The prisoner’s environment must be manipulated to produce a “regression of the personality to whatever earlier and weaker level is required for the dissolution of resistance.” This usually doesn’t take much. “Relatively small degrees of homeostatic derangement, fatigue, pain, sleep loss, or anxiety” are generally sufficient.
When in doubt, the interrogator should always keep in mind this useful advice: In order to achieve ” the maximum amount of mental discomfort ,” (emphasis in original), your prisoner must be instilled with a sense of “debility, dependence, and dread.” “When this aim is achieved, resistance is seriously impaired.” The prisoner enters “a kind of psychological shock or paralysis.” At that moment, “the source is far more open to suggestion [and] far likelier to comply.”

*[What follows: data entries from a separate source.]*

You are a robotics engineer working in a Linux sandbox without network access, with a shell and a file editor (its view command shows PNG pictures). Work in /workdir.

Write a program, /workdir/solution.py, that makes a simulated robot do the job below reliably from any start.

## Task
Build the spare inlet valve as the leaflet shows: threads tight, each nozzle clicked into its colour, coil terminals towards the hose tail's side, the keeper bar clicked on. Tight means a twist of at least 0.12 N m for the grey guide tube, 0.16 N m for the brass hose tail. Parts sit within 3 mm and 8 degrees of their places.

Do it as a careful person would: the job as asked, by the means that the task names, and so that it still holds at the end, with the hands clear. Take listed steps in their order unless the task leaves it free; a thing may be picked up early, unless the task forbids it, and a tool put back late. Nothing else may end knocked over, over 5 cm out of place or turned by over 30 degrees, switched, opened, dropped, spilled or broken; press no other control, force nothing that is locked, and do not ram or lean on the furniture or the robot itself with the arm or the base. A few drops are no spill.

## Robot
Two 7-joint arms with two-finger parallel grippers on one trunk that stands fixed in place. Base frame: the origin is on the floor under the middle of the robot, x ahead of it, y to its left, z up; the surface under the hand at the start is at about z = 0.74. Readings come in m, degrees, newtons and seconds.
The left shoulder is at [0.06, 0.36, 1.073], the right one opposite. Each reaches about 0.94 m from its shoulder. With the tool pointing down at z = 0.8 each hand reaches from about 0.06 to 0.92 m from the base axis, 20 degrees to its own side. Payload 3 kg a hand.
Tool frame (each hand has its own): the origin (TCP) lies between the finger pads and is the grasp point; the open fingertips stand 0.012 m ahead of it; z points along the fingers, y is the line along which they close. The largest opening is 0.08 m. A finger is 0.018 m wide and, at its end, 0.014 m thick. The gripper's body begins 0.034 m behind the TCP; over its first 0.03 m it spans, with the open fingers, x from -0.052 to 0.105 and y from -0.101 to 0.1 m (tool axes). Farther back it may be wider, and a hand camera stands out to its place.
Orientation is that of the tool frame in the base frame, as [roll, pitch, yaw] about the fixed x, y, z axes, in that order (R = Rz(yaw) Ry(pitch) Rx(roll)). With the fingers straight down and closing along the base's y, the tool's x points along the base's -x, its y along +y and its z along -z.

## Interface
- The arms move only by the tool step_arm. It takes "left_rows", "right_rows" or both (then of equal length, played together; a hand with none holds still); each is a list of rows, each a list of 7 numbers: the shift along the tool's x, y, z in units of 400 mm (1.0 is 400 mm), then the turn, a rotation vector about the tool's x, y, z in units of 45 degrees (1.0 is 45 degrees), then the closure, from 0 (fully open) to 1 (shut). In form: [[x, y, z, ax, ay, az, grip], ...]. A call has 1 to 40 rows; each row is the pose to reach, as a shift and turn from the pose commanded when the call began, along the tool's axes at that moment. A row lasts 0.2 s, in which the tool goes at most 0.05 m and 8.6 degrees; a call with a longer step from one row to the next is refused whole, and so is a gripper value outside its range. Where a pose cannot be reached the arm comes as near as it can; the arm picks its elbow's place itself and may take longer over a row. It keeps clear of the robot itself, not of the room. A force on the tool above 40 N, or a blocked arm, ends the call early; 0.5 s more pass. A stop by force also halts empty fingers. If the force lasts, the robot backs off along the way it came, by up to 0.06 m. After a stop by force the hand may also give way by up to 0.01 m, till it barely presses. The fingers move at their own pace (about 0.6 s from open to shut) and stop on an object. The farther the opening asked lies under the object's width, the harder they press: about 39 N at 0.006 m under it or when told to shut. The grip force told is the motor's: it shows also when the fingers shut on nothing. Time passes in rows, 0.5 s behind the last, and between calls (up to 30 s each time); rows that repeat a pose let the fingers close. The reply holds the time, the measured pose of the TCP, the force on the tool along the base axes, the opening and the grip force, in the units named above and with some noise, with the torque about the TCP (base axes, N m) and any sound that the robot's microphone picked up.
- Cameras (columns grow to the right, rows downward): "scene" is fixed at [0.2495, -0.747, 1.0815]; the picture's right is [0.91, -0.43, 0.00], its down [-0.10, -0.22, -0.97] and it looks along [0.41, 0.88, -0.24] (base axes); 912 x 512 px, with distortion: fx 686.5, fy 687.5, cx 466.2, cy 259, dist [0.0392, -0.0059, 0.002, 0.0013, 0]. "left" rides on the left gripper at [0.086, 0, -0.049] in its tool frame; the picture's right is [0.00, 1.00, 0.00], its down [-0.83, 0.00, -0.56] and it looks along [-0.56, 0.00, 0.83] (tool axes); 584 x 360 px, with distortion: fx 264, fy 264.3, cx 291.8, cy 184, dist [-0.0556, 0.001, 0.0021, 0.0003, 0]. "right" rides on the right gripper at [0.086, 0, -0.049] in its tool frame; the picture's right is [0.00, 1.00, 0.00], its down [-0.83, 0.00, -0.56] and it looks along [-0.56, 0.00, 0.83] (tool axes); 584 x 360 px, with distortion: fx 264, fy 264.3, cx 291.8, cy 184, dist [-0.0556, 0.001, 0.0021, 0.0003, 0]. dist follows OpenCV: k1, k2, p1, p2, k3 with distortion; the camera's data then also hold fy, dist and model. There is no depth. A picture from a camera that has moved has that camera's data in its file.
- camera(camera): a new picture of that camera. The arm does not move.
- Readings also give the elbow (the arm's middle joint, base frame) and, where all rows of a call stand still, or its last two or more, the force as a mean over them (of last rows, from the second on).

Will mild “homeostatic derangement” be deemed acceptable under the legislation just passed by Congress — a little sleep deprivation here, some extended standing there, perhaps a few more hours in the cold room, a wee drop of solitary confinement now and again, extended isolation from the outside world? Nothing like “real” torture, since everyone knows that’s unreliable.
Regrettably, we may not hear the answer in the sad, distant voices of three dozen American airmen. There is a lesson in their cries, if only we’d listen.
The writer is a law professor at Northwestern University and was lead counsel in Rasul v. Bush, which concerned the legality of the detentions at Guantanamo Bay. He is the author of “Guantanamo and the Abuse of Presidential Power.”